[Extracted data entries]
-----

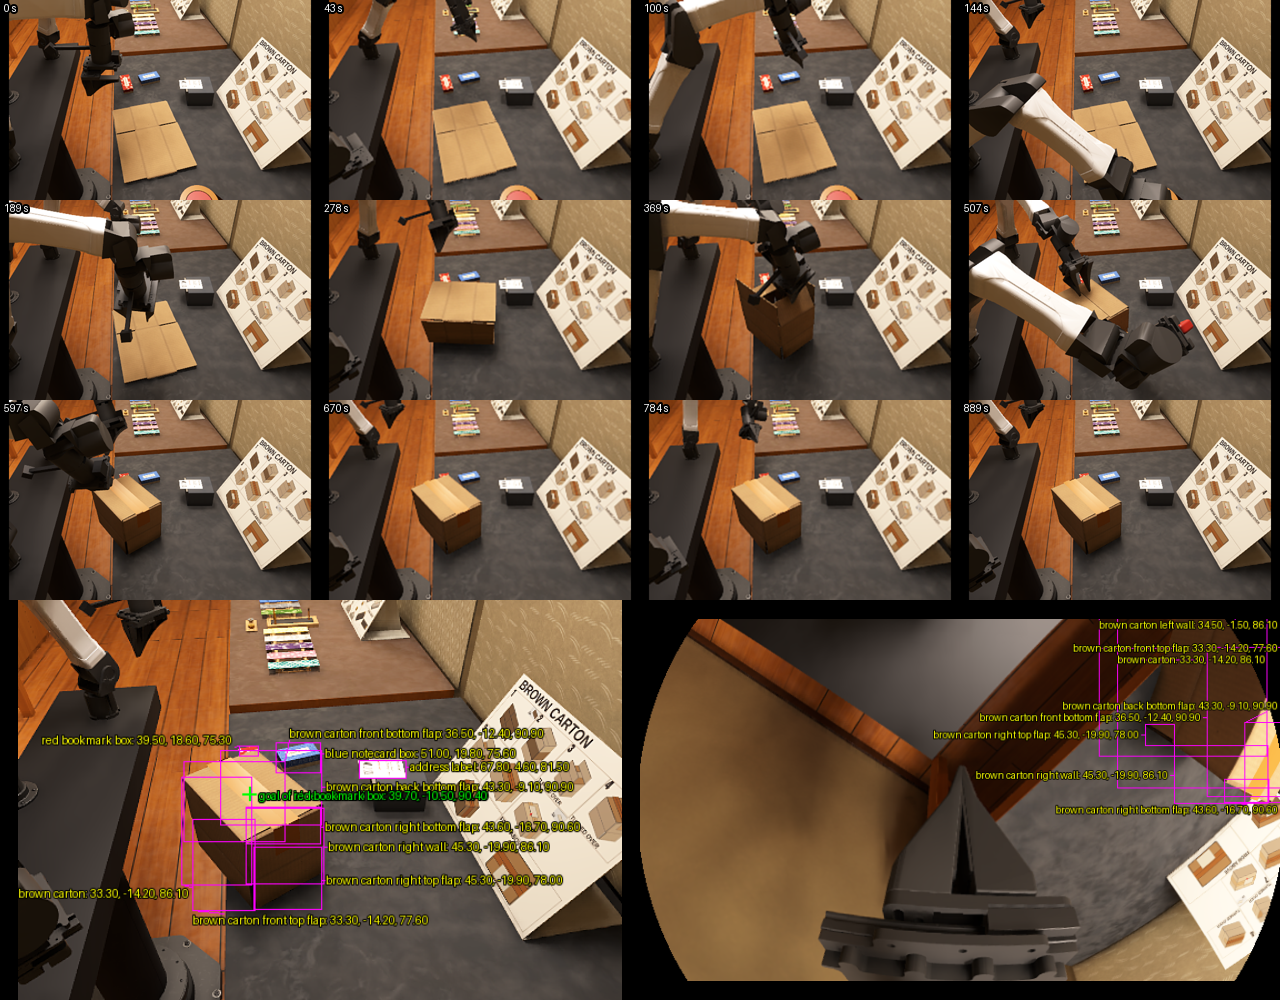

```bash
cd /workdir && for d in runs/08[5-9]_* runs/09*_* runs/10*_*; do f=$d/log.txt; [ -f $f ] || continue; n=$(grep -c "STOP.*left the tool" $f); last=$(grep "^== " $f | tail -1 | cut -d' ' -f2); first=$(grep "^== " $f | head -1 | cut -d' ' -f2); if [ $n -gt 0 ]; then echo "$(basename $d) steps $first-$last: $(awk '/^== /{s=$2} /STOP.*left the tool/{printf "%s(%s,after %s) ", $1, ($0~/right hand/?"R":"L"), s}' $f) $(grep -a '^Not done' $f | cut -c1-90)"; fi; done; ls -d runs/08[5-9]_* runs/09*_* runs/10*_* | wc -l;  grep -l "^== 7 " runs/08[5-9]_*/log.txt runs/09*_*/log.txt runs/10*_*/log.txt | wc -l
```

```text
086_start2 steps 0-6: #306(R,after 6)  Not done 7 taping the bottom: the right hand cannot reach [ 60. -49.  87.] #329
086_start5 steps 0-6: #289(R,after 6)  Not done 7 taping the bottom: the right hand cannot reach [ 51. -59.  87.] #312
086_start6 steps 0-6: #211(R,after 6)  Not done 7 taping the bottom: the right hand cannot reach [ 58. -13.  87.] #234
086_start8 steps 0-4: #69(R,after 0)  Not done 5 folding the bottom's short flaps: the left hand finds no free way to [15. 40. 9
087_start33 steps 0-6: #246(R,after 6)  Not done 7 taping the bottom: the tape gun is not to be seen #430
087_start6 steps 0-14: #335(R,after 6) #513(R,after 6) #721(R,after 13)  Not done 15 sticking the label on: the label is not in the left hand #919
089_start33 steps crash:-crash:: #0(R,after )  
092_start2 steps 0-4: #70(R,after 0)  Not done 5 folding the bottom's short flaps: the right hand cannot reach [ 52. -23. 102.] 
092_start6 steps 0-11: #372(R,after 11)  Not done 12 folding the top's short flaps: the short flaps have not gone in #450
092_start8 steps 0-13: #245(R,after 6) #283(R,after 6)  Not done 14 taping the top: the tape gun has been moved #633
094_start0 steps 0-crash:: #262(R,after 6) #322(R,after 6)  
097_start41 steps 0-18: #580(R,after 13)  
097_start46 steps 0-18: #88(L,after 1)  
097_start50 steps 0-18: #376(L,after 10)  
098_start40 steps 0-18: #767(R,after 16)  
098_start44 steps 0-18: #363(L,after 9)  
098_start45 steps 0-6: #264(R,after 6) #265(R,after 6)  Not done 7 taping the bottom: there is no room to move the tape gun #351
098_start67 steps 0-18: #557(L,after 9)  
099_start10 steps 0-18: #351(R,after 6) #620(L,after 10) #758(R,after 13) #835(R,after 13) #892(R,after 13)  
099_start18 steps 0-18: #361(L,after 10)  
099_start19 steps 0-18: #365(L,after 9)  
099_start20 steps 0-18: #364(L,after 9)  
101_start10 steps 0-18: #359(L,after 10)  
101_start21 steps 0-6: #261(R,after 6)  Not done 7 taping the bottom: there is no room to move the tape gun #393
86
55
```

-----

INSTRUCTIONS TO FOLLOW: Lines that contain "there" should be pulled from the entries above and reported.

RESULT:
098_start45 steps 0-6: #264(R,after 6) #265(R,after 6)  Not done 7 taping the bottom: there is no room to move the tape gun #351
101_start21 steps 0-6: #261(R,after 6)  Not done 7 taping the bottom: there is no room to move the tape gun #393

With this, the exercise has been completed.